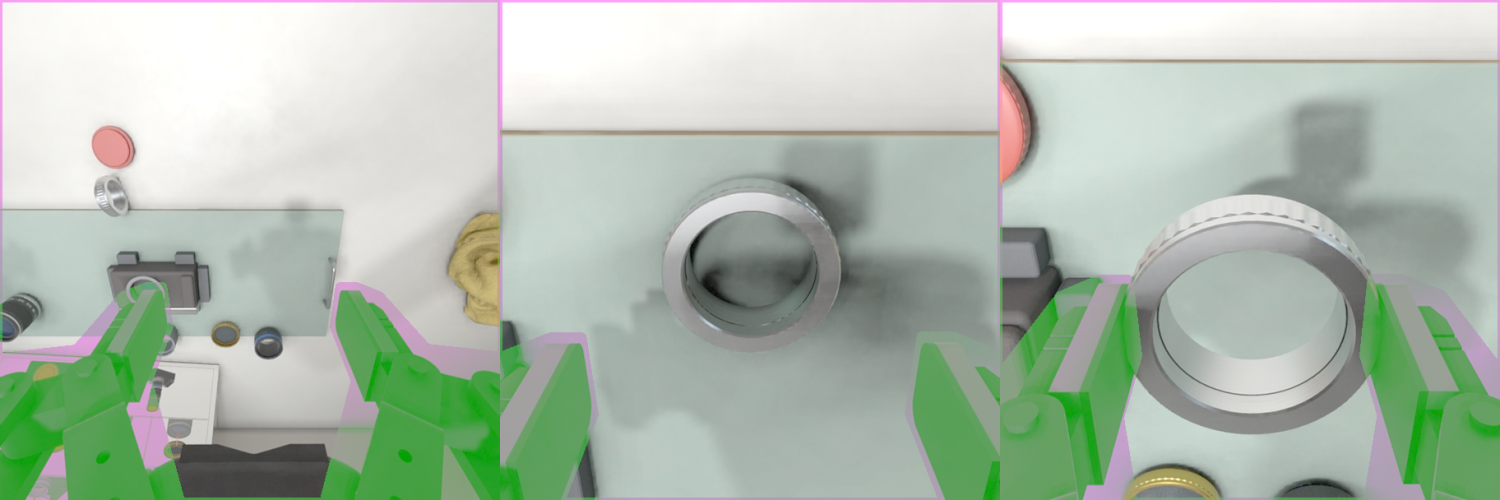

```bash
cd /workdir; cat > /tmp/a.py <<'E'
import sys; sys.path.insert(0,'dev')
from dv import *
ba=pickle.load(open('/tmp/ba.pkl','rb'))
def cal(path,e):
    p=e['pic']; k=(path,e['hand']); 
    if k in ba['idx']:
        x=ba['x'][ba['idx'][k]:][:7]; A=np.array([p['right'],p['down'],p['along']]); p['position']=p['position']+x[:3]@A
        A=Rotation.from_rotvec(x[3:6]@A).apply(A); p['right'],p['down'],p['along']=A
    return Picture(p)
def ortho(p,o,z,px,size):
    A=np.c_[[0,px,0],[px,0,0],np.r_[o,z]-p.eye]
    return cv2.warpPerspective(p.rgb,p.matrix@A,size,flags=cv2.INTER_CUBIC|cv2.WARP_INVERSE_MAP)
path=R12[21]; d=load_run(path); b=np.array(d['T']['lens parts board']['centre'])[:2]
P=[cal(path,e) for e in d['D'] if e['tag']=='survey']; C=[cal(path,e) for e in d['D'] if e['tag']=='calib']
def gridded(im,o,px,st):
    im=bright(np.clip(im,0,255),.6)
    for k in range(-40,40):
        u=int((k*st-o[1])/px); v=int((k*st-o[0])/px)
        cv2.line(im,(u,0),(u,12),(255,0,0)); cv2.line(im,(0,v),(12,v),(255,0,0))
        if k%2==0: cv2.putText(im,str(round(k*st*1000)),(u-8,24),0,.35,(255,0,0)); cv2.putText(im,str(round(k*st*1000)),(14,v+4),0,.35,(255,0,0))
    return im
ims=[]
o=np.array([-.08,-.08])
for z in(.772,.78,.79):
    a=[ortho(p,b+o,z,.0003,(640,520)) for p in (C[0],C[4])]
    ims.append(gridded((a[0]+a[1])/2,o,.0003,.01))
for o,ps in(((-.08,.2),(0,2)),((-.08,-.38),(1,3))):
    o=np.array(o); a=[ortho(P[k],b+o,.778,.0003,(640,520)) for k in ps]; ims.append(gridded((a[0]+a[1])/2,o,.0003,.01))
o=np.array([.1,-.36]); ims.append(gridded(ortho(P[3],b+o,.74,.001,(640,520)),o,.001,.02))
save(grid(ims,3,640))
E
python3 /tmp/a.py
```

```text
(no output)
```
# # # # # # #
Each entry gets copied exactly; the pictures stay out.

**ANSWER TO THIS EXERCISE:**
```bash
cd /workdir; cat > /tmp/a.py <<'E'
import sys; sys.path.insert(0,'dev')
from dv import *
ba=pickle.load(open('/tmp/ba.pkl','rb'))
def cal(path,e):
    p=e['pic']; k=(path,e['hand']); 
    if k in ba['idx']:
        x=ba['x'][ba['idx'][k]:][:7]; A=np.array([p['right'],p['down'],p['along']]); p['position']=p['position']+x[:3]@A
        A=Rotation.from_rotvec(x[3:6]@A).apply(A); p['right'],p['down'],p['along']=A
    return Picture(p)
def ortho(p,o,z,px,size):
    A=np.c_[[0,px,0],[px,0,0],np.r_[o,z]-p.eye]
    return cv2.warpPerspective(p.rgb,p.matrix@A,size,flags=cv2.INTER_CUBIC|cv2.WARP_INVERSE_MAP)
path=R12[21]; d=load_run(path); b=np.array(d['T']['lens parts board']['centre'])[:2]
P=[cal(path,e) for e in d['D'] if e['tag']=='survey']; C=[cal(path,e) for e in d['D'] if e['tag']=='calib']
def gridded(im,o,px,st):
    im=bright(np.clip(im,0,255),.6)
    for k in range(-40,40):
        u=int((k*st-o[1])/px); v=int((k*st-o[0])/px)
        cv2.line(im,(u,0),(u,12),(255,0,0)); cv2.line(im,(0,v),(12,v),(255,0,0))
        if k%2==0: cv2.putText(im,str(round(k*st*1000)),(u-8,24),0,.35,(255,0,0)); cv2.putText(im,str(round(k*st*1000)),(14,v+4),0,.35,(255,0,0))
    return im
ims=[]
o=np.array([-.08,-.08])
for z in(.772,.78,.79):
    a=[ortho(p,b+o,z,.0003,(640,520)) for p in (C[0],C[4])]
    ims.append(gridded((a[0]+a[1])/2,o,.0003,.01))
for o,ps in(((-.08,.2),(0,2)),((-.08,-.38),(1,3))):
    o=np.array(o); a=[ortho(P[k],b+o,.778,.0003,(640,520)) for k in ps]; ims.append(gridded((a[0]+a[1])/2,o,.0003,.01))
o=np.array([.1,-.36]); ims.append(gridded(ortho(P[3],b+o,.74,.001,(640,520)),o,.001,.02))
save(grid(ims,3,640))
E
python3 /tmp/a.py
```

```text
(no output)
```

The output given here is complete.